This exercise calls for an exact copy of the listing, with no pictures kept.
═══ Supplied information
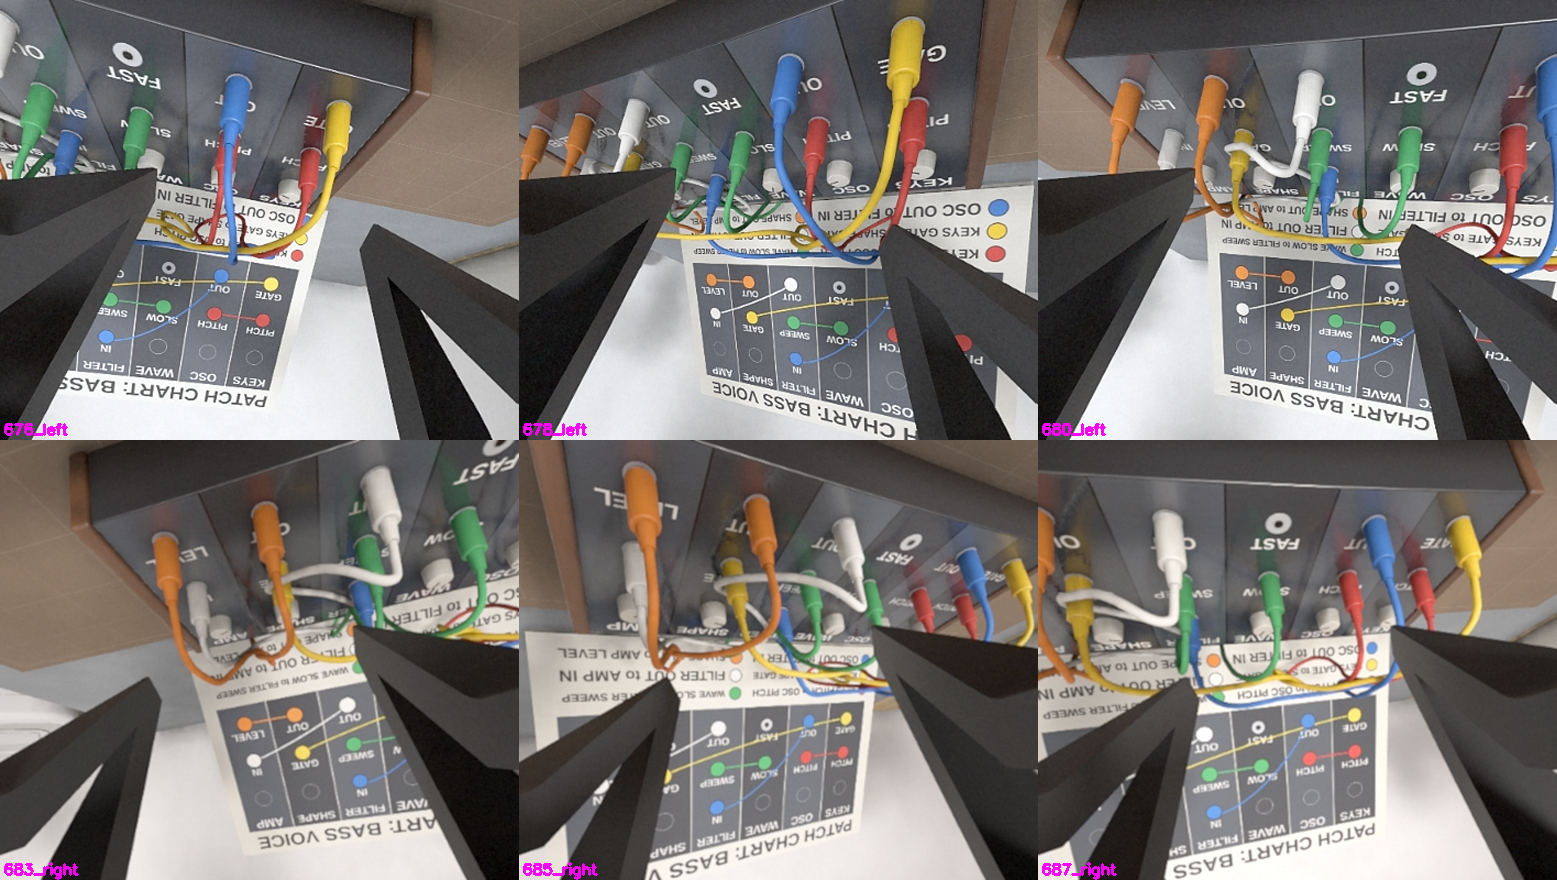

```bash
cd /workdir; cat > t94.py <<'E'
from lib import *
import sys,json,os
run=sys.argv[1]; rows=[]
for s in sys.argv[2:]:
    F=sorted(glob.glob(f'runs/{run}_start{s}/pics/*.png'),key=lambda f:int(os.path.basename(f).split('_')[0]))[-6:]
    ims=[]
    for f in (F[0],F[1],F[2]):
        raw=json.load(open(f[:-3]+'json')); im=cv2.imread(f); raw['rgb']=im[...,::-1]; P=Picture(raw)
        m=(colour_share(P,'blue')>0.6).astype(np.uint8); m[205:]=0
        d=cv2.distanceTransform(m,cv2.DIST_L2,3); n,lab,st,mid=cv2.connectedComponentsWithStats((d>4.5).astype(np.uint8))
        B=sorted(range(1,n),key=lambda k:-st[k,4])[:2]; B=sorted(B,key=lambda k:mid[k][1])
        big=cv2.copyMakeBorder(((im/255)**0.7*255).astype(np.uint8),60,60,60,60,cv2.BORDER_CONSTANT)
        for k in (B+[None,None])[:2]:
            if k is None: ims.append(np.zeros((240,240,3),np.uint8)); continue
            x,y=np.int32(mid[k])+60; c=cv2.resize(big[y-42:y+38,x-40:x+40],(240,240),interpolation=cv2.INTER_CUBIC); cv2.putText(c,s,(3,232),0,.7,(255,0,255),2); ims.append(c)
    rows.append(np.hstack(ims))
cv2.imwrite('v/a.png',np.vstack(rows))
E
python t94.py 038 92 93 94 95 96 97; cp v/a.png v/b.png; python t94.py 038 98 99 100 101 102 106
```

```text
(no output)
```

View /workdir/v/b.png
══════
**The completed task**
```bash
cd /workdir; cat > t94.py <<'E'
from lib import *
import sys,json,os
run=sys.argv[1]; rows=[]
for s in sys.argv[2:]:
    F=sorted(glob.glob(f'runs/{run}_start{s}/pics/*.png'),key=lambda f:int(os.path.basename(f).split('_')[0]))[-6:]
    ims=[]
    for f in (F[0],F[1],F[2]):
        raw=json.load(open(f[:-3]+'json')); im=cv2.imread(f); raw['rgb']=im[...,::-1]; P=Picture(raw)
        m=(colour_share(P,'blue')>0.6).astype(np.uint8); m[205:]=0
        d=cv2.distanceTransform(m,cv2.DIST_L2,3); n,lab,st,mid=cv2.connectedComponentsWithStats((d>4.5).astype(np.uint8))
        B=sorted(range(1,n),key=lambda k:-st[k,4])[:2]; B=sorted(B,key=lambda k:mid[k][1])
        big=cv2.copyMakeBorder(((im/255)**0.7*255).astype(np.uint8),60,60,60,60,cv2.BORDER_CONSTANT)
        for k in (B+[None,None])[:2]:
            if k is None: ims.append(np.zeros((240,240,3),np.uint8)); continue
            x,y=np.int32(mid[k])+60; c=cv2.resize(big[y-42:y+38,x-40:x+40],(240,240),interpolation=cv2.INTER_CUBIC); cv2.putText(c,s,(3,232),0,.7,(255,0,255),2); ims.append(c)
    rows.append(np.hstack(ims))
cv2.imwrite('v/a.png',np.vstack(rows))
E
python t94.py 038 92 93 94 95 96 97; cp v/a.png v/b.png; python t94.py 038 98 99 100 101 102 106
```

```text
(no output)
```

View /workdir/v/b.png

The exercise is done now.